“Why does time go faster as you get older?” I asked Google one day last week when my death angst was particularly high, hoping that there would be some kind of dietary supplement I could take to counteract the feeling that the lifes’ speedometer is pushing the boundaries of the laws of physics.
The answer I found was simple. Pretty much as simple as the idea of a magnesium tablet, but equally hard to chew down. The reason why so many adults start experiencing time whizzing by, is simply that we have become boring. A slightly longer explanation is that the older you get, the more boring adulting things you do, and the fewer new experiences you have.

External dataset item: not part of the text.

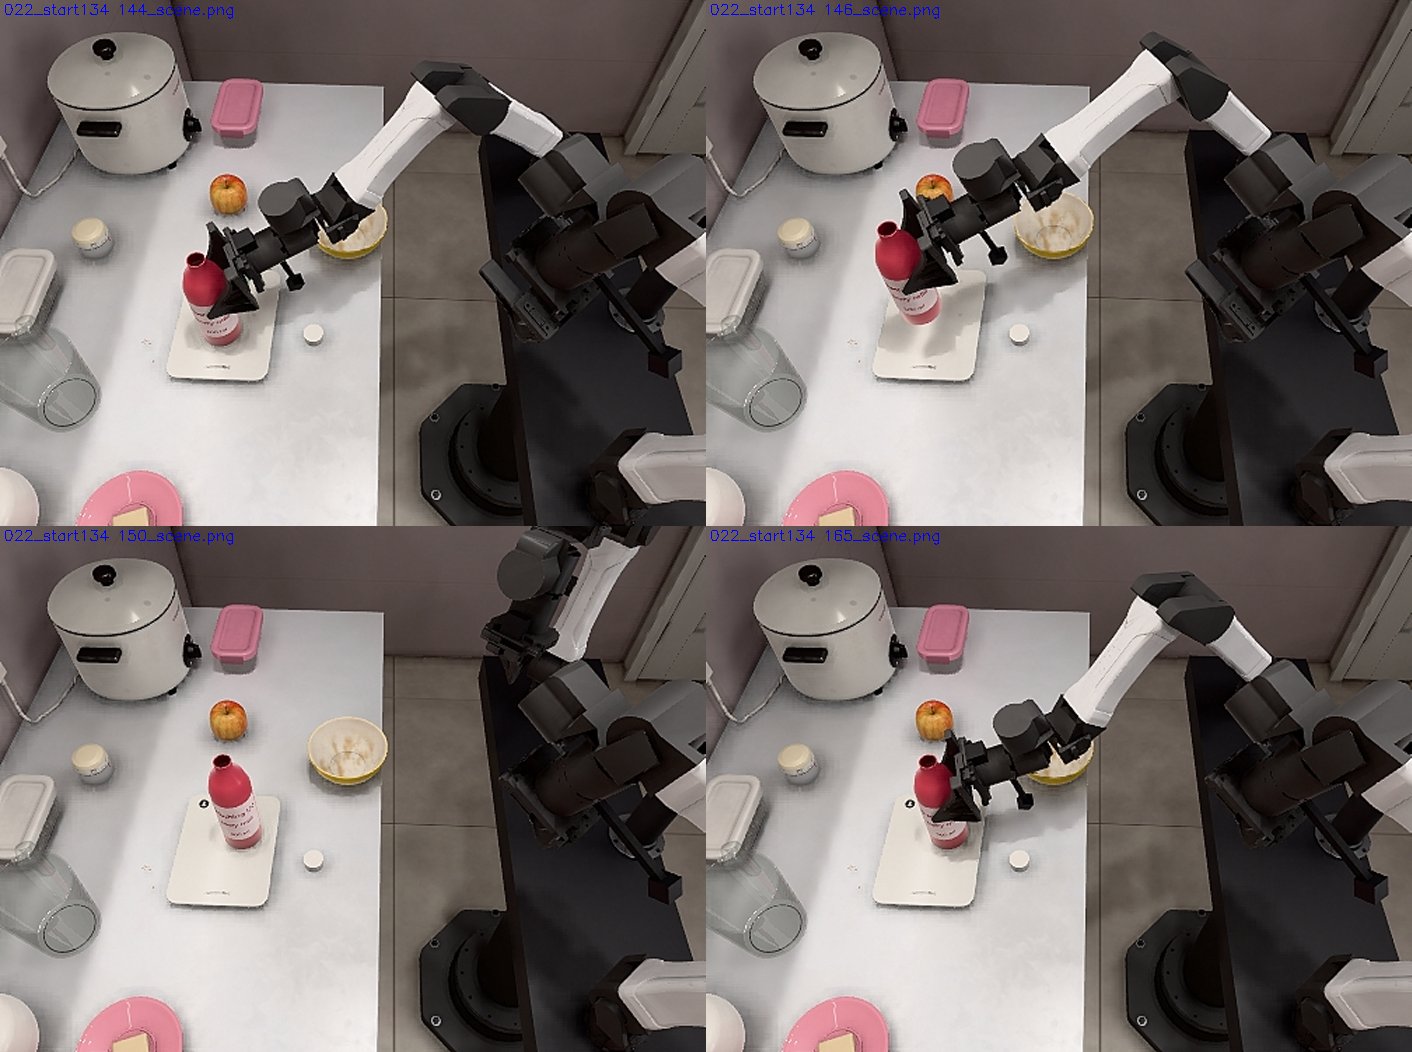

A few days after discovering this disturbing information, I made a small book order. Micael Dahlen’s book “Chaosology” was one of them. And it must have been God’s work that this book ended up in my hands just when it did. Because in the first chapter, I encountered the concept of the “Life Blur”.
“Life Blur” is Micael’s own term for when life speeds by so fast that it becomes blurry. So, in other words, a sibling term to death anxiety. “Chaosology” provided the same solution to my problem as Google did:
You have become boring, you need to do new memorable things.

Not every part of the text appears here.